基因编辑 z-bio 2025-05-13 29

　　Figure (a) Schematic diagram of the preparation process of gene editing oral delivery system; (b) Mechanism diagram of targeted gene editing for colon cancer achieved by oral delivery system

　　With the support of the National Natural Science Foundation of China projects (approval numbers: 52333004, 22135005), Professor Zhang Xianzheng's team at Wuhan University has made progress in the research of gene editing oral delivery systems. The related research results, titled "An orally administered gene editing nanoparticle boosts chemo immunotherapy in colorectal cancer," were published online on April 23, 2025 in the journal Nature Nanotechnology. The paper link is: https://www.nature.com/articles/s41565-025-01904-5 .

　　The cyclopD (CypD) in mitochondria has been shown to be closely associated with various inflammatory diseases. In colon cancer, the highly expressed tumor necrosis factor receptor associated protein 1 (TRAP1) forms a stable complex with CypD, hindering its translocation to the mitochondrial inner membrane and inhibiting downstream inflammatory signaling. Therefore, targeted inhibition of TRAP1 provides a potential strategy for enhancing chemotherapy sensitivity. However, existing small molecule TRAP1 inhibitors generally have shortcomings such as low mitochondrial targeting efficiency, poor selectivity, and poor pharmacokinetic properties. In contrast, the CRISPR/Cas9 gene editing system has the characteristic of achieving long-term regulation through short-term administration, and the development of an oral CRISPR gene editing system with better compliance in colorectal cancer patients has broad clinical application prospects. However, oral gene editing systems still face multiple challenges: firstly, the complex enzyme environment in the gastrointestinal tract can easily lead to the degradation of nucleic acid drugs; Secondly, the physical barrier formed by the tight junction of intestinal epithelium severely hinders the absorption of large molecule drugs; In addition, existing delivery systems are difficult to achieve tumor tissue-specific targeting and urgently require breakthrough solutions.

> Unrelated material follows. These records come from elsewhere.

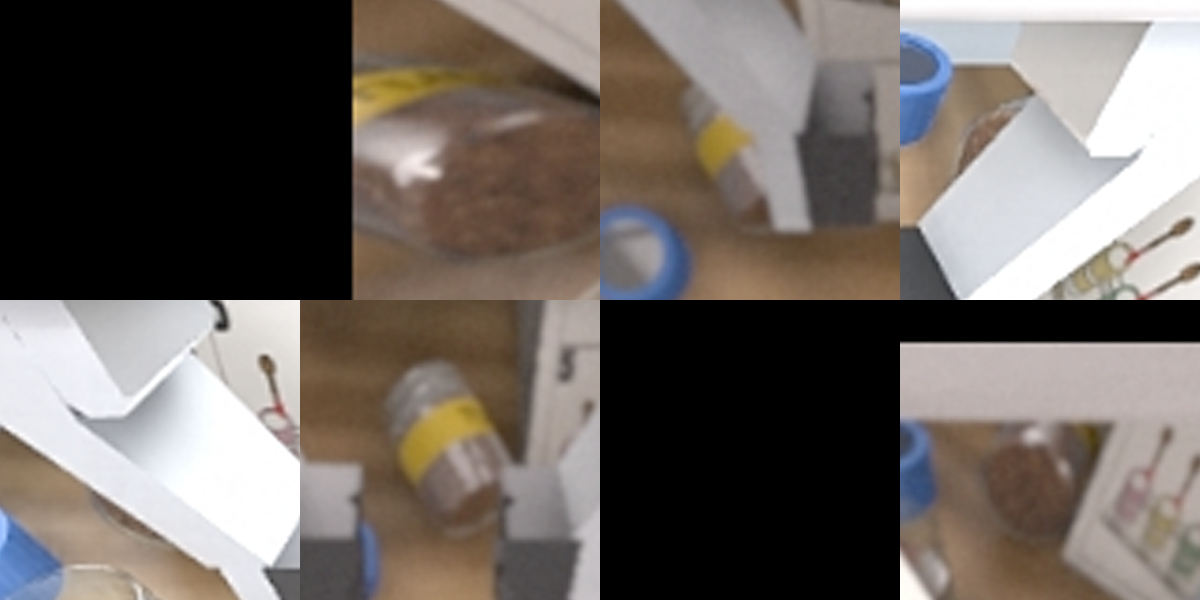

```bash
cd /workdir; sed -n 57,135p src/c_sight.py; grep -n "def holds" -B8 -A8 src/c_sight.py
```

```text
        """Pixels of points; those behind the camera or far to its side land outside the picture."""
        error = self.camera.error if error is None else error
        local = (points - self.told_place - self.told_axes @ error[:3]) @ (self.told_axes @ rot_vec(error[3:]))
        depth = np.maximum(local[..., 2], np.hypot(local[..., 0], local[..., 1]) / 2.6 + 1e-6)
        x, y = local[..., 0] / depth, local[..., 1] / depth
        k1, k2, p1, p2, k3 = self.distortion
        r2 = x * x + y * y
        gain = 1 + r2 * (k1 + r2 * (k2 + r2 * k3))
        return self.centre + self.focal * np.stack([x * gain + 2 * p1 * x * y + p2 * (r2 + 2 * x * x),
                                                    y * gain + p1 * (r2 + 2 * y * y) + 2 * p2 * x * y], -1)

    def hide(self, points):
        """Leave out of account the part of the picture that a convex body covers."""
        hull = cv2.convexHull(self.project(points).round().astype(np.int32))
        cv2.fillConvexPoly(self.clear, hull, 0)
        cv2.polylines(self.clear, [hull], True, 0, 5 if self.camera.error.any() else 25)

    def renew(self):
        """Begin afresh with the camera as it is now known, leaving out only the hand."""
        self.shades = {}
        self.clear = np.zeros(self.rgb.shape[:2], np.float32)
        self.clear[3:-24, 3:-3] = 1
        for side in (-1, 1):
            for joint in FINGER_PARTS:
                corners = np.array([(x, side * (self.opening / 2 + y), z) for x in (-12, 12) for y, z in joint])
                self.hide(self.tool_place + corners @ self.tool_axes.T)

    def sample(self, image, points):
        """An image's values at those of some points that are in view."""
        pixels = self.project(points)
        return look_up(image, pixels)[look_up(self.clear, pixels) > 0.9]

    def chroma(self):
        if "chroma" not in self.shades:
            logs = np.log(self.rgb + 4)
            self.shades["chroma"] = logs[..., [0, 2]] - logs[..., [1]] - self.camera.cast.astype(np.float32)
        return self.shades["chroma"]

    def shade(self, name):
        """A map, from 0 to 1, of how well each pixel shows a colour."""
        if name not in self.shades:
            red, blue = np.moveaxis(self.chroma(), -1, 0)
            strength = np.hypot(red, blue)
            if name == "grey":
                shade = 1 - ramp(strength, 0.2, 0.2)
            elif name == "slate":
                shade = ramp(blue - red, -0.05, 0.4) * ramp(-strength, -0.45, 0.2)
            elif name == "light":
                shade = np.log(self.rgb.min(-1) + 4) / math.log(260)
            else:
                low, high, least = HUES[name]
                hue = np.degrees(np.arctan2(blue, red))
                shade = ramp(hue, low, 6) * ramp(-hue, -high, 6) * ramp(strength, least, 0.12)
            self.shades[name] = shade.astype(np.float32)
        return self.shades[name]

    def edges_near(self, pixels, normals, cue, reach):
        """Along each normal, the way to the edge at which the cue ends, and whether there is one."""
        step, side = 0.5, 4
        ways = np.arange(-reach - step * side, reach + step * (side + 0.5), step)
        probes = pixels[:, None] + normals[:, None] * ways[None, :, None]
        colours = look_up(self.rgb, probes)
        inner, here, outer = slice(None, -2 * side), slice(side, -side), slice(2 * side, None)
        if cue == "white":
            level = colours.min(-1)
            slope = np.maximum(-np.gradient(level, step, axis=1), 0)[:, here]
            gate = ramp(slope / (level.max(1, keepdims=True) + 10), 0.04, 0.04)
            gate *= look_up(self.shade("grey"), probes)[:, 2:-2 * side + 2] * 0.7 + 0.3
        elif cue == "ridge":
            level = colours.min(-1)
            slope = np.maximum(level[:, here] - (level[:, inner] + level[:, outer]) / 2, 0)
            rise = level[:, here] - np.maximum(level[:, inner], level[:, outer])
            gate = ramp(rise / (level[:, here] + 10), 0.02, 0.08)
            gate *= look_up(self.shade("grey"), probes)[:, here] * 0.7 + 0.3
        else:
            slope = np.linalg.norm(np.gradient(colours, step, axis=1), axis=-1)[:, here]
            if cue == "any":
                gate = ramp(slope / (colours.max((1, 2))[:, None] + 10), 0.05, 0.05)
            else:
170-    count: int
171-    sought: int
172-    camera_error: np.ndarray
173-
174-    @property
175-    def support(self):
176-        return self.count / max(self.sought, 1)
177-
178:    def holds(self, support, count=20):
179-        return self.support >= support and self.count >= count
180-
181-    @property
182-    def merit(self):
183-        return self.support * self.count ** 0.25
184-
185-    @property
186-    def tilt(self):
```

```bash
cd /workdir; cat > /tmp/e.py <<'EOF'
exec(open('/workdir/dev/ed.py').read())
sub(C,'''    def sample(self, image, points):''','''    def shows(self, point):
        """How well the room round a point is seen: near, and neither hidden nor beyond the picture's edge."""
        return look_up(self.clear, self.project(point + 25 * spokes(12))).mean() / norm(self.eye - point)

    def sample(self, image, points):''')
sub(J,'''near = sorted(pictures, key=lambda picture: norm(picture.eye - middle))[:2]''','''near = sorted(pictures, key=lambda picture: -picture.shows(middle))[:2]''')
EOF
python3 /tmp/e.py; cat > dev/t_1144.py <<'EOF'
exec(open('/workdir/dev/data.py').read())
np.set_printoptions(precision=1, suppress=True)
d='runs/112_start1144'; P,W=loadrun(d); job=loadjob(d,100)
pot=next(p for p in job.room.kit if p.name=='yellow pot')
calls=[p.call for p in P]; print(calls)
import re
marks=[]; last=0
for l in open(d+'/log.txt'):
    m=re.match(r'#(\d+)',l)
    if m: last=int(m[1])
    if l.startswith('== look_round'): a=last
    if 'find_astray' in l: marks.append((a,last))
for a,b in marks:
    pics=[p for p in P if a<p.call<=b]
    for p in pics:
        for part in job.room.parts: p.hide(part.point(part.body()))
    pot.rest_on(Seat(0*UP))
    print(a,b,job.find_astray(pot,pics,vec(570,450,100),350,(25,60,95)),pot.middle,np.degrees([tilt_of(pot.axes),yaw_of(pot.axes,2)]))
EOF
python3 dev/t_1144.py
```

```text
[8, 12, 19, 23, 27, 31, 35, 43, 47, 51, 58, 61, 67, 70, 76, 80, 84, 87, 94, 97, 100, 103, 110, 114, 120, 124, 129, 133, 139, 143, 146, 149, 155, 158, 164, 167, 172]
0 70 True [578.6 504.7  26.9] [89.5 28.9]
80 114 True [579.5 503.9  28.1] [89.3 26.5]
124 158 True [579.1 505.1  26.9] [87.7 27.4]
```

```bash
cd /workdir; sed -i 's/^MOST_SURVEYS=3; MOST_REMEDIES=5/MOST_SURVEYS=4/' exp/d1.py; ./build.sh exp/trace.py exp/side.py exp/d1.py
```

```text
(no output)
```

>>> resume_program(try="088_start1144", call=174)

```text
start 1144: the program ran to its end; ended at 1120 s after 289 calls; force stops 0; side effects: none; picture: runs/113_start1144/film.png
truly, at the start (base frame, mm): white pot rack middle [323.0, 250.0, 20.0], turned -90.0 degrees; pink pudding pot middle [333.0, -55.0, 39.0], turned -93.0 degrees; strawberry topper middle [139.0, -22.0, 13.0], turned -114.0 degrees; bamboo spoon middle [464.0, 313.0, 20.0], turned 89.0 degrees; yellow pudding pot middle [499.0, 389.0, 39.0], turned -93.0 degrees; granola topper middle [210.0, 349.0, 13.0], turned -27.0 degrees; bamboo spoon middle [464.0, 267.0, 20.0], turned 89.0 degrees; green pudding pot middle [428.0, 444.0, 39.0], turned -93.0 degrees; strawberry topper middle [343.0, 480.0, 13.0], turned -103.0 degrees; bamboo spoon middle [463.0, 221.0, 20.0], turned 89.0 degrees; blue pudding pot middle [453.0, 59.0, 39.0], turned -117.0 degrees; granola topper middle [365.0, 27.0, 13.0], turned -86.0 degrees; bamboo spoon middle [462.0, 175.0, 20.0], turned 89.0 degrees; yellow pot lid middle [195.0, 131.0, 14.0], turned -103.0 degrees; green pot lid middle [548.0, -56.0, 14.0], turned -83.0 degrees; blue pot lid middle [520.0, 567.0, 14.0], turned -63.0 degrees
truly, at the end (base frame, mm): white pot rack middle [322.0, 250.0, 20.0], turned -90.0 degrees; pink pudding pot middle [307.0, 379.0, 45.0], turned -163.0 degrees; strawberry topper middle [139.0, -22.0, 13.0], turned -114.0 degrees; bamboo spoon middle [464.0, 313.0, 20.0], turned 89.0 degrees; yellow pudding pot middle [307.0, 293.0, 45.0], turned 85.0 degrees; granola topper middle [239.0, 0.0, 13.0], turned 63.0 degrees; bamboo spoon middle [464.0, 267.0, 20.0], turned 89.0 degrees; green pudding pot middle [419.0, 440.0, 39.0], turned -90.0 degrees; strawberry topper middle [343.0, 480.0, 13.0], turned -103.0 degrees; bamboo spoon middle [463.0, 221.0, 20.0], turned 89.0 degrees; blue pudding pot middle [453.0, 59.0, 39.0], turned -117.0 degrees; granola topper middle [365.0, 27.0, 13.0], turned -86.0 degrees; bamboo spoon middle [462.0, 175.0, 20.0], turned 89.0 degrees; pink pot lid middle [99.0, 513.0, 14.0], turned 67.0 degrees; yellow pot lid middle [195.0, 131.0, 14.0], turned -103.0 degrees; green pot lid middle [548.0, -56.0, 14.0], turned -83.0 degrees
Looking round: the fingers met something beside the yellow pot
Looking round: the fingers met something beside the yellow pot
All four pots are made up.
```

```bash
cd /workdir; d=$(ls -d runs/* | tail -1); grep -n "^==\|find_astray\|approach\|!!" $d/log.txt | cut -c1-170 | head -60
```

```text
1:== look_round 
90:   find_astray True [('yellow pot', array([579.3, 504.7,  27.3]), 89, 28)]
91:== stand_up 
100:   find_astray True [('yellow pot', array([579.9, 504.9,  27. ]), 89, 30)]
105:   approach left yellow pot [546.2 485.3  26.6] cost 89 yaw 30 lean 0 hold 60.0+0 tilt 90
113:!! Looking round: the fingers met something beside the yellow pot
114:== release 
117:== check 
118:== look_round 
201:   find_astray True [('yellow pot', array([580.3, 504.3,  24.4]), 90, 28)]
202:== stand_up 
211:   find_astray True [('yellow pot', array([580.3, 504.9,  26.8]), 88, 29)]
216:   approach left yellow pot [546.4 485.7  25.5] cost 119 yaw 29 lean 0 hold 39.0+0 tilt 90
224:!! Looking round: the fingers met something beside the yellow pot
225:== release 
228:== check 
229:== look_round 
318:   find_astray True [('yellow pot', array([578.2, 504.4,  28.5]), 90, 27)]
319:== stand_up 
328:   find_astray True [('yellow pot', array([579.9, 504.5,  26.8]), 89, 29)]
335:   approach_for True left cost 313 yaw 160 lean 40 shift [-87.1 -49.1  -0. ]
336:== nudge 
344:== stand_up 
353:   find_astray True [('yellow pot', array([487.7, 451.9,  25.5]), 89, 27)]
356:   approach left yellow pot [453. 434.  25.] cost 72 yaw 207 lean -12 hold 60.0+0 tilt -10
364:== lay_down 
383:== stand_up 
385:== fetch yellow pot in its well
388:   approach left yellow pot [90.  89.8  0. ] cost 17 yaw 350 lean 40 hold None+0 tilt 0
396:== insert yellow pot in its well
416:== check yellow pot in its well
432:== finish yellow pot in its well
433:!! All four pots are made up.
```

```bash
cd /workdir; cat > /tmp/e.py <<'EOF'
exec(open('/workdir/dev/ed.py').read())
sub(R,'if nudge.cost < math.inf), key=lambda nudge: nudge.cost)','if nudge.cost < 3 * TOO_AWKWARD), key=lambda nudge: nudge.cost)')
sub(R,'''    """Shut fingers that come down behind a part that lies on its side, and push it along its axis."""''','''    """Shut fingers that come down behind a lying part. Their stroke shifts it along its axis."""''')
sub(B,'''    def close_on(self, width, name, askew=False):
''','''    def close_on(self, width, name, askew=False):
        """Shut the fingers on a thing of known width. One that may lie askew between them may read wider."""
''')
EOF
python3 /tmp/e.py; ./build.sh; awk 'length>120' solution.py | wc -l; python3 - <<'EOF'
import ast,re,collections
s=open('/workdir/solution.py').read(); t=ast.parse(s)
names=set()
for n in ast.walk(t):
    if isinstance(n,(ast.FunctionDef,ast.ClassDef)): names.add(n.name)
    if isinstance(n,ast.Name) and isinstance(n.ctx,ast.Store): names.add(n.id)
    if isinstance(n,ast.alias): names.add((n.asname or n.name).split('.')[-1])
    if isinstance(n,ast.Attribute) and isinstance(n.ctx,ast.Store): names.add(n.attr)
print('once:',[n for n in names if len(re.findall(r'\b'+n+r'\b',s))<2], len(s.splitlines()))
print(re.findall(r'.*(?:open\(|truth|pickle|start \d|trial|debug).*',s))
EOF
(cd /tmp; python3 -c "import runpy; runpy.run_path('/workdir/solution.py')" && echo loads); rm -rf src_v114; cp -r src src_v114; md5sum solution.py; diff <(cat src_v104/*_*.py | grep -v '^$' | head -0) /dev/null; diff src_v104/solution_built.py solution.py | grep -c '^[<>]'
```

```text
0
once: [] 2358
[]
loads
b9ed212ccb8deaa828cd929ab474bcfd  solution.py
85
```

　　In response to the above challenges, Professor Zhang Xianzheng's team has confirmed that knocking out the TRAP1 gene with high expression in colon cancer can effectively induce CypD membrane translocation, significantly enhancing tumor necrosis and immune infiltration after chemotherapy. The research team successfully constructed the oral gene editing delivery system HTPBD using polysaccharide zwitterionic polymer (HA-TMAO) as the shell and poly (β - aminoester) (PBAE) as the core. This system has high stability (resistant to gastric acid and intestinal enzymes), excellent mucus diffusion ability, as well as high tissue permeability and targeting. In addition, the system also has good adaptability to freeze-dried formulations, which is conducive to long-term storage and transportation. Due to the hydration of the outer zwitterionic TMAO, HTPBD can rapidly penetrate the mucosal barrier and target enrichment in colon cancer tissue through the endocytosis mediated by organic cation transporter 2 (OCTN2). The research results indicate that HTPBD has successfully reshaped the immune microenvironment after chemotherapy in various colon cancer models, demonstrating excellent tumor suppression effects and significantly enhancing the therapeutic efficacy of chemoimmunotherapy. It has important clinical translational potential and is particularly suitable for immune escape or drug-resistant colon cancer patients.